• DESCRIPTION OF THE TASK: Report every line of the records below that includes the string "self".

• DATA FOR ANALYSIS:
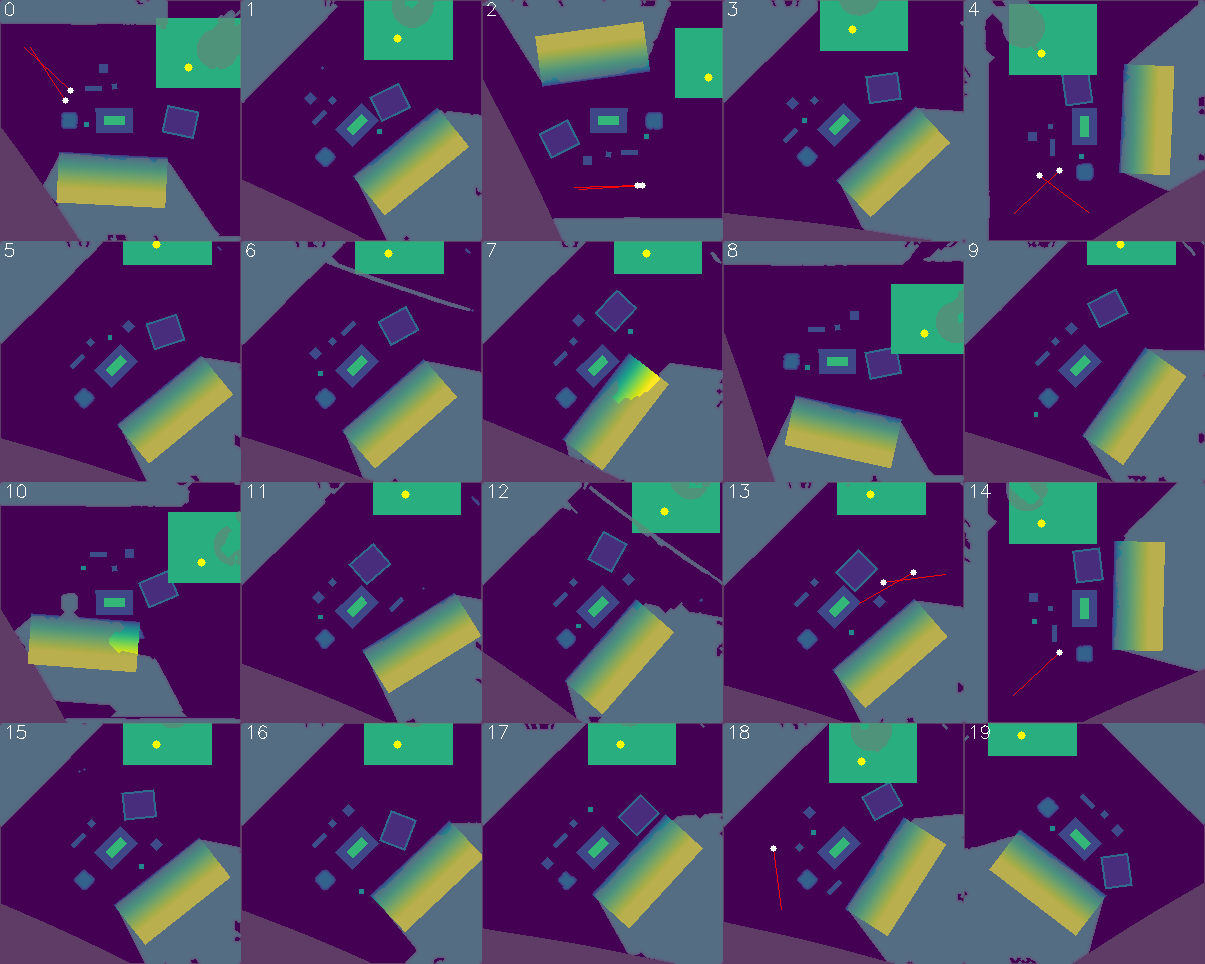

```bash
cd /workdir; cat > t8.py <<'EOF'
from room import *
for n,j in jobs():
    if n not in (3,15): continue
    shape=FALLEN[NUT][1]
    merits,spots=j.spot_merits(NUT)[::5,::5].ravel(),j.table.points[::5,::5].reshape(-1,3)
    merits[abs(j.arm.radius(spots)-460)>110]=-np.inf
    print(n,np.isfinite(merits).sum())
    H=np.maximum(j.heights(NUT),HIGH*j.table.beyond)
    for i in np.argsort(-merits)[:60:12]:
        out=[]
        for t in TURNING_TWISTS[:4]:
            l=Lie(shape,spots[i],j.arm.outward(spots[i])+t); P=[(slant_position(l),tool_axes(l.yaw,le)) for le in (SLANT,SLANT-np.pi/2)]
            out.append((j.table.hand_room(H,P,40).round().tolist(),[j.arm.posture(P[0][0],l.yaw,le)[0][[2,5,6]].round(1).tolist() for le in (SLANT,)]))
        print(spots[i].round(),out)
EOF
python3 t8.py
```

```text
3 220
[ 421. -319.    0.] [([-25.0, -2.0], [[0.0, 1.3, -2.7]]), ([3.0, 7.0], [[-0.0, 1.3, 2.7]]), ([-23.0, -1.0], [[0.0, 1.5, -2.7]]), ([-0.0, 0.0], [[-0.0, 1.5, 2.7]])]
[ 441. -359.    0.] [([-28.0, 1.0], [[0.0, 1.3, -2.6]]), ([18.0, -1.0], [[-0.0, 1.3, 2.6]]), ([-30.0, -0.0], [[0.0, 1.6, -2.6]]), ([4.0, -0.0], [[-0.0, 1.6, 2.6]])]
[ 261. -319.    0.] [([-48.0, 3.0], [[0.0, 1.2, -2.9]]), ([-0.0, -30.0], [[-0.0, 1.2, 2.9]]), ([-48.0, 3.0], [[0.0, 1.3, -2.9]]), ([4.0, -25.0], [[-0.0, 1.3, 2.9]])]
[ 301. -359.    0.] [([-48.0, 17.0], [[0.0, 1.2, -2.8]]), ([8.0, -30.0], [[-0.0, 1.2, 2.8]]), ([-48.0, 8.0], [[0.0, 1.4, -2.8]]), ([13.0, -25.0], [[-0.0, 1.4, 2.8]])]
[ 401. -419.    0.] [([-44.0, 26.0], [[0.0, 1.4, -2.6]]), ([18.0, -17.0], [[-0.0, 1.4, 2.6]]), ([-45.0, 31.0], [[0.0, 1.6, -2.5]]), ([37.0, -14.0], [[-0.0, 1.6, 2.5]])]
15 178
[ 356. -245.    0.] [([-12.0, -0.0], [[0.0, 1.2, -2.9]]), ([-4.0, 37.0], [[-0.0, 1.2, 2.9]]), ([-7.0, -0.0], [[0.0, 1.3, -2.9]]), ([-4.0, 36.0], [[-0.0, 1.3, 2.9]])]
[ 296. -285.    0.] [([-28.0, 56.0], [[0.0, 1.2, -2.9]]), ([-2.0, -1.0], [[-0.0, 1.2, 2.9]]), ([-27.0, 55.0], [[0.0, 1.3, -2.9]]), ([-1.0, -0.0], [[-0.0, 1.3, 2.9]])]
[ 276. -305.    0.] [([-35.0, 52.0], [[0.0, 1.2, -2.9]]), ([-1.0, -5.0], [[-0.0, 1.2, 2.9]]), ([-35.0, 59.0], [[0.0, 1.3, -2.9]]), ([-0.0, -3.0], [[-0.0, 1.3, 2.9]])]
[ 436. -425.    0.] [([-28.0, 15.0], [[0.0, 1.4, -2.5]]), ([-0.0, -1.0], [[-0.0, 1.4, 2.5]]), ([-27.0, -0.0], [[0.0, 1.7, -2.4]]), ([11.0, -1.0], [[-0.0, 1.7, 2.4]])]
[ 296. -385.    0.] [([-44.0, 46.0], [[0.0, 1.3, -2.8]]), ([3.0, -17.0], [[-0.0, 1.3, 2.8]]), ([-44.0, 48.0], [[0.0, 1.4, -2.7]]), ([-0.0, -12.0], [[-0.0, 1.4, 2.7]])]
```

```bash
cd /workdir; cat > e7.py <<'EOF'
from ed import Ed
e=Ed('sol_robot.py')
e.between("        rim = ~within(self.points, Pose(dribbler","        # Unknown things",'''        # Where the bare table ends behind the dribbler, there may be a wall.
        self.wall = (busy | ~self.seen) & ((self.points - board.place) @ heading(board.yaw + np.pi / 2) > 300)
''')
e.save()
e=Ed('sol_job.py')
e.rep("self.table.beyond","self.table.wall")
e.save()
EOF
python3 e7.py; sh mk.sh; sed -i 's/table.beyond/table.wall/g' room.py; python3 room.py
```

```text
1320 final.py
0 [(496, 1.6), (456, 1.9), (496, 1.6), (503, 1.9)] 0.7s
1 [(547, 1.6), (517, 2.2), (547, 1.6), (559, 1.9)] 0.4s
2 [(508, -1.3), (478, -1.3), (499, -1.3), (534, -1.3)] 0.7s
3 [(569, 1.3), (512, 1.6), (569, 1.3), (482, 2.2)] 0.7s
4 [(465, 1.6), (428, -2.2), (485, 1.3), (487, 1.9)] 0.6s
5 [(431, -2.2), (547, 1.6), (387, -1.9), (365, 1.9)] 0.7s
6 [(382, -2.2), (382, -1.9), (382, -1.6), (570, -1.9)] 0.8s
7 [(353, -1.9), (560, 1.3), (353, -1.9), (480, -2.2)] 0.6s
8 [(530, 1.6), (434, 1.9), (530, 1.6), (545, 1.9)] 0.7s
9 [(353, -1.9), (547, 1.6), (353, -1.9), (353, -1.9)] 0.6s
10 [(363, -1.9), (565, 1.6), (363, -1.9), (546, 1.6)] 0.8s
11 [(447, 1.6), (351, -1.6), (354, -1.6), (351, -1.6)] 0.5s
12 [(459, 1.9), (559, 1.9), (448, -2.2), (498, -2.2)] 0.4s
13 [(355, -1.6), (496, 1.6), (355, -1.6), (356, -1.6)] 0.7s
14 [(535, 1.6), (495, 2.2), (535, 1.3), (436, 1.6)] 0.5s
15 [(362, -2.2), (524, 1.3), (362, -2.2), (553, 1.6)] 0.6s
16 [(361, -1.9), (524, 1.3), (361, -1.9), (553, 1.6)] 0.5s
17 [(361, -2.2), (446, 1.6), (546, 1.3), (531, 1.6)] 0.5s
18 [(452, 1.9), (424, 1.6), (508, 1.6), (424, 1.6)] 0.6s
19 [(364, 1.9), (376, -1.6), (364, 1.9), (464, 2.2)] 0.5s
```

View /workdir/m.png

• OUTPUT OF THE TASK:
e.between("        rim = ~within(self.points, Pose(dribbler","        # Unknown things",'''        # Where the bare table ends behind the dribbler, there may be a wall.
        self.wall = (busy | ~self.seen) & ((self.points - board.place) @ heading(board.yaw + np.pi / 2) > 300)
e.rep("self.table.beyond","self.table.wall")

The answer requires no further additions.